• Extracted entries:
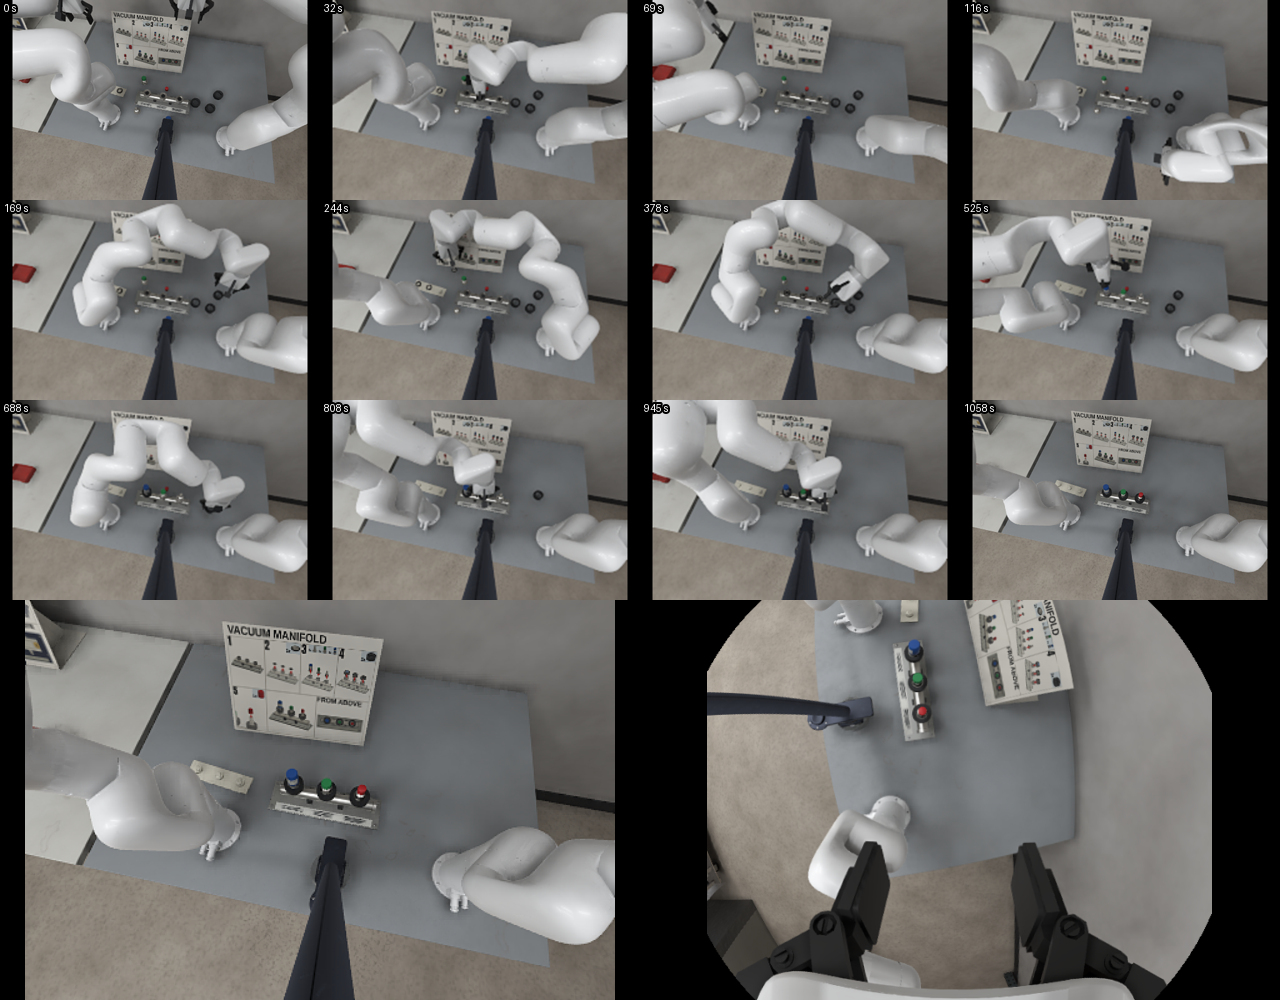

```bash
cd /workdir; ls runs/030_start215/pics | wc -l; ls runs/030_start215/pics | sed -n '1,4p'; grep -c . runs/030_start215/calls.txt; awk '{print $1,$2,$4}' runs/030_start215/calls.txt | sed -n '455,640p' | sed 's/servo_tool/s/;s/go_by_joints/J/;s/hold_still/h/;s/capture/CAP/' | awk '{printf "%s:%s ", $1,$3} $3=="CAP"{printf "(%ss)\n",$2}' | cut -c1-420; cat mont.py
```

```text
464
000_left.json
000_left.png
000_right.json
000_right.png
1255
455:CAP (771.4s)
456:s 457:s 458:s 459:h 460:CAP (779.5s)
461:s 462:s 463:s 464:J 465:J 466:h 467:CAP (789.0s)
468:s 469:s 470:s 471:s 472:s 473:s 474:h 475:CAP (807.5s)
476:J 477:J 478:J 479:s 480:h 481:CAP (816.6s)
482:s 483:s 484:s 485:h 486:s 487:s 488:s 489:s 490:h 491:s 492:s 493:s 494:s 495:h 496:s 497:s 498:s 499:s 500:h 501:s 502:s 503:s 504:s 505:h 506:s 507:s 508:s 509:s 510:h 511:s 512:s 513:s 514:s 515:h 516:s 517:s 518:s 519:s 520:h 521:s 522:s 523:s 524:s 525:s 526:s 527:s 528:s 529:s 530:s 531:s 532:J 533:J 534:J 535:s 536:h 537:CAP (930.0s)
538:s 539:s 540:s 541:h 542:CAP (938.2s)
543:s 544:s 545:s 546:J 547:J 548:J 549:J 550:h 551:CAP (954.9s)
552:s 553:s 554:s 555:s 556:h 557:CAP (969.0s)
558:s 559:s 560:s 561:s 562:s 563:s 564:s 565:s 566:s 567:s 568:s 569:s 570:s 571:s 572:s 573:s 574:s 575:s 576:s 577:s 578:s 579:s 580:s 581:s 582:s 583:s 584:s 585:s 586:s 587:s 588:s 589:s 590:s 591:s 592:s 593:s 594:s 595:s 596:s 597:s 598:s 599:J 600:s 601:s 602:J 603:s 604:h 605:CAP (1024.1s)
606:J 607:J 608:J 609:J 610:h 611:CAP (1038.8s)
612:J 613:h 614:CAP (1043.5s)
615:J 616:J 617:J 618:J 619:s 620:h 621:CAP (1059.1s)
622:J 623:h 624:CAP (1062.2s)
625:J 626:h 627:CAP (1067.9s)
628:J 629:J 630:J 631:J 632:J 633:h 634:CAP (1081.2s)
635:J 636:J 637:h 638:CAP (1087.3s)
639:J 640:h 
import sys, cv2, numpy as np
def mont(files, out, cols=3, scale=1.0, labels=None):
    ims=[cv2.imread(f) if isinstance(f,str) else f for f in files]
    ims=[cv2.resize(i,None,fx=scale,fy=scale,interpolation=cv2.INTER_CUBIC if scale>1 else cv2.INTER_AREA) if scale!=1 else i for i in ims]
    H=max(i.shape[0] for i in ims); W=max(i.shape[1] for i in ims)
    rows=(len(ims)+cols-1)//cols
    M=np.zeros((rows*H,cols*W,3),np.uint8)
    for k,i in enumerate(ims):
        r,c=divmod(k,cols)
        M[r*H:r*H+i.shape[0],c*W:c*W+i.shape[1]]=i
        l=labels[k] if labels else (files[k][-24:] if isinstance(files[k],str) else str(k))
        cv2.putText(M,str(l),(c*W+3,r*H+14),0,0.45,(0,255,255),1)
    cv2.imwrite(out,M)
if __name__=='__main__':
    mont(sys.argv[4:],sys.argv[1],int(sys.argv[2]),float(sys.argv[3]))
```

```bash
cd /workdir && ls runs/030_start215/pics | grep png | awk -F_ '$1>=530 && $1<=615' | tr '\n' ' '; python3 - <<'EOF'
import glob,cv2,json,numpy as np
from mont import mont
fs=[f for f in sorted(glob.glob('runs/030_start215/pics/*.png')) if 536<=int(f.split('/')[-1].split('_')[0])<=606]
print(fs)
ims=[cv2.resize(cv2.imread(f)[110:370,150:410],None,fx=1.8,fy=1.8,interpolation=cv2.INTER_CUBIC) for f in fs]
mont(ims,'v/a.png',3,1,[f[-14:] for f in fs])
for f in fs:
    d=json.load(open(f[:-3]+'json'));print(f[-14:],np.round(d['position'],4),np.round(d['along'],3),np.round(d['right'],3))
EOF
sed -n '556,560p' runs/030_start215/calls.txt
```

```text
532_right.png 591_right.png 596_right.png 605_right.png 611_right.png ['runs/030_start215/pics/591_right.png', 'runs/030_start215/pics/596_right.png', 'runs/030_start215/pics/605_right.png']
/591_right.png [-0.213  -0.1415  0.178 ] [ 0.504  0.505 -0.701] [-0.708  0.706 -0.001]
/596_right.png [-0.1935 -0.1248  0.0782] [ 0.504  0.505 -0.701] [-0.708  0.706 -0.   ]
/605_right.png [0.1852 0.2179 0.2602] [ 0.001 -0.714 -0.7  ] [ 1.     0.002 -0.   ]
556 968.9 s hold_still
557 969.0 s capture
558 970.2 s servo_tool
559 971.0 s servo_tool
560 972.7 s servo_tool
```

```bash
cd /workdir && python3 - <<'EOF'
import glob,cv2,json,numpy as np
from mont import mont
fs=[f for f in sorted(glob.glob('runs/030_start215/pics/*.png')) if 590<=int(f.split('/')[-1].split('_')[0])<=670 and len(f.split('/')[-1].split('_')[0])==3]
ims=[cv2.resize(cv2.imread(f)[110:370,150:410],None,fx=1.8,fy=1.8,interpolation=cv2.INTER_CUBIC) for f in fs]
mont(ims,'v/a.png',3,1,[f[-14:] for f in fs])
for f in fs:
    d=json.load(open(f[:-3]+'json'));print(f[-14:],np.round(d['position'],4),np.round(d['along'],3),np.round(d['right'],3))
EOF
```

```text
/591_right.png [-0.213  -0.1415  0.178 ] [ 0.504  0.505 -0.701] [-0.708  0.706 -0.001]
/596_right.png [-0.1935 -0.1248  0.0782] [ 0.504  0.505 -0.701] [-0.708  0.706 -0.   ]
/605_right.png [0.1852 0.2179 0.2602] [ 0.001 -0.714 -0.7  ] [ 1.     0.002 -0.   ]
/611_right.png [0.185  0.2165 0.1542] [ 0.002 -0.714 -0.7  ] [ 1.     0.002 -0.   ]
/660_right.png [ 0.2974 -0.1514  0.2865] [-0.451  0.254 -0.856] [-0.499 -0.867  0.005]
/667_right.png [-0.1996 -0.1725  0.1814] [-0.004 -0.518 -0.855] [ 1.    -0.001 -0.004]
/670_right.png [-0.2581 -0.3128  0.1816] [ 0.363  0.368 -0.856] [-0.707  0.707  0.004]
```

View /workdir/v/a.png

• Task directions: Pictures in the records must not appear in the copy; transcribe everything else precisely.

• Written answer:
```bash
cd /workdir; ls runs/030_start215/pics | wc -l; ls runs/030_start215/pics | sed -n '1,4p'; grep -c . runs/030_start215/calls.txt; awk '{print $1,$2,$4}' runs/030_start215/calls.txt | sed -n '455,640p' | sed 's/servo_tool/s/;s/go_by_joints/J/;s/hold_still/h/;s/capture/CAP/' | awk '{printf "%s:%s ", $1,$3} $3=="CAP"{printf "(%ss)\n",$2}' | cut -c1-420; cat mont.py
```

```text
464
000_left.json
000_left.png
000_right.json
000_right.png
1255
455:CAP (771.4s)
456:s 457:s 458:s 459:h 460:CAP (779.5s)
461:s 462:s 463:s 464:J 465:J 466:h 467:CAP (789.0s)
468:s 469:s 470:s 471:s 472:s 473:s 474:h 475:CAP (807.5s)
476:J 477:J 478:J 479:s 480:h 481:CAP (816.6s)
482:s 483:s 484:s 485:h 486:s 487:s 488:s 489:s 490:h 491:s 492:s 493:s 494:s 495:h 496:s 497:s 498:s 499:s 500:h 501:s 502:s 503:s 504:s 505:h 506:s 507:s 508:s 509:s 510:h 511:s 512:s 513:s 514:s 515:h 516:s 517:s 518:s 519:s 520:h 521:s 522:s 523:s 524:s 525:s 526:s 527:s 528:s 529:s 530:s 531:s 532:J 533:J 534:J 535:s 536:h 537:CAP (930.0s)
538:s 539:s 540:s 541:h 542:CAP (938.2s)
543:s 544:s 545:s 546:J 547:J 548:J 549:J 550:h 551:CAP (954.9s)
552:s 553:s 554:s 555:s 556:h 557:CAP (969.0s)
558:s 559:s 560:s 561:s 562:s 563:s 564:s 565:s 566:s 567:s 568:s 569:s 570:s 571:s 572:s 573:s 574:s 575:s 576:s 577:s 578:s 579:s 580:s 581:s 582:s 583:s 584:s 585:s 586:s 587:s 588:s 589:s 590:s 591:s 592:s 593:s 594:s 595:s 596:s 597:s 598:s 599:J 600:s 601:s 602:J 603:s 604:h 605:CAP (1024.1s)
606:J 607:J 608:J 609:J 610:h 611:CAP (1038.8s)
612:J 613:h 614:CAP (1043.5s)
615:J 616:J 617:J 618:J 619:s 620:h 621:CAP (1059.1s)
622:J 623:h 624:CAP (1062.2s)
625:J 626:h 627:CAP (1067.9s)
628:J 629:J 630:J 631:J 632:J 633:h 634:CAP (1081.2s)
635:J 636:J 637:h 638:CAP (1087.3s)
639:J 640:h 
import sys, cv2, numpy as np
def mont(files, out, cols=3, scale=1.0, labels=None):
    ims=[cv2.imread(f) if isinstance(f,str) else f for f in files]
    ims=[cv2.resize(i,None,fx=scale,fy=scale,interpolation=cv2.INTER_CUBIC if scale>1 else cv2.INTER_AREA) if scale!=1 else i for i in ims]
    H=max(i.shape[0] for i in ims); W=max(i.shape[1] for i in ims)
    rows=(len(ims)+cols-1)//cols
    M=np.zeros((rows*H,cols*W,3),np.uint8)
    for k,i in enumerate(ims):
        r,c=divmod(k,cols)
        M[r*H:r*H+i.shape[0],c*W:c*W+i.shape[1]]=i
        l=labels[k] if labels else (files[k][-24:] if isinstance(files[k],str) else str(k))
        cv2.putText(M,str(l),(c*W+3,r*H+14),0,0.45,(0,255,255),1)
    cv2.imwrite(out,M)
if __name__=='__main__':
    mont(sys.argv[4:],sys.argv[1],int(sys.argv[2]),float(sys.argv[3]))
```

```bash
cd /workdir && ls runs/030_start215/pics | grep png | awk -F_ '$1>=530 && $1<=615' | tr '\n' ' '; python3 - <<'EOF'
import glob,cv2,json,numpy as np
from mont import mont
fs=[f for f in sorted(glob.glob('runs/030_start215/pics/*.png')) if 536<=int(f.split('/')[-1].split('_')[0])<=606]
print(fs)
ims=[cv2.resize(cv2.imread(f)[110:370,150:410],None,fx=1.8,fy=1.8,interpolation=cv2.INTER_CUBIC) for f in fs]
mont(ims,'v/a.png',3,1,[f[-14:] for f in fs])
for f in fs:
    d=json.load(open(f[:-3]+'json'));print(f[-14:],np.round(d['position'],4),np.round(d['along'],3),np.round(d['right'],3))
EOF
sed -n '556,560p' runs/030_start215/calls.txt
```

```text
532_right.png 591_right.png 596_right.png 605_right.png 611_right.png ['runs/030_start215/pics/591_right.png', 'runs/030_start215/pics/596_right.png', 'runs/030_start215/pics/605_right.png']
/591_right.png [-0.213  -0.1415  0.178 ] [ 0.504  0.505 -0.701] [-0.708  0.706 -0.001]
/596_right.png [-0.1935 -0.1248  0.0782] [ 0.504  0.505 -0.701] [-0.708  0.706 -0.   ]
/605_right.png [0.1852 0.2179 0.2602] [ 0.001 -0.714 -0.7  ] [ 1.     0.002 -0.   ]
556 968.9 s hold_still
557 969.0 s capture
558 970.2 s servo_tool
559 971.0 s servo_tool
560 972.7 s servo_tool
```

```bash
cd /workdir && python3 - <<'EOF'
import glob,cv2,json,numpy as np
from mont import mont
fs=[f for f in sorted(glob.glob('runs/030_start215/pics/*.png')) if 590<=int(f.split('/')[-1].split('_')[0])<=670 and len(f.split('/')[-1].split('_')[0])==3]
ims=[cv2.resize(cv2.imread(f)[110:370,150:410],None,fx=1.8,fy=1.8,interpolation=cv2.INTER_CUBIC) for f in fs]
mont(ims,'v/a.png',3,1,[f[-14:] for f in fs])
for f in fs:
    d=json.load(open(f[:-3]+'json'));print(f[-14:],np.round(d['position'],4),np.round(d['along'],3),np.round(d['right'],3))
EOF
```

```text
/591_right.png [-0.213  -0.1415  0.178 ] [ 0.504  0.505 -0.701] [-0.708  0.706 -0.001]
/596_right.png [-0.1935 -0.1248  0.0782] [ 0.504  0.505 -0.701] [-0.708  0.706 -0.   ]
/605_right.png [0.1852 0.2179 0.2602] [ 0.001 -0.714 -0.7  ] [ 1.     0.002 -0.   ]
/611_right.png [0.185  0.2165 0.1542] [ 0.002 -0.714 -0.7  ] [ 1.     0.002 -0.   ]
/660_right.png [ 0.2974 -0.1514  0.2865] [-0.451  0.254 -0.856] [-0.499 -0.867  0.005]
/667_right.png [-0.1996 -0.1725  0.1814] [-0.004 -0.518 -0.855] [ 1.    -0.001 -0.004]
/670_right.png [-0.2581 -0.3128  0.1816] [ 0.363  0.368 -0.856] [-0.707  0.707  0.004]
```

View /workdir/v/a.png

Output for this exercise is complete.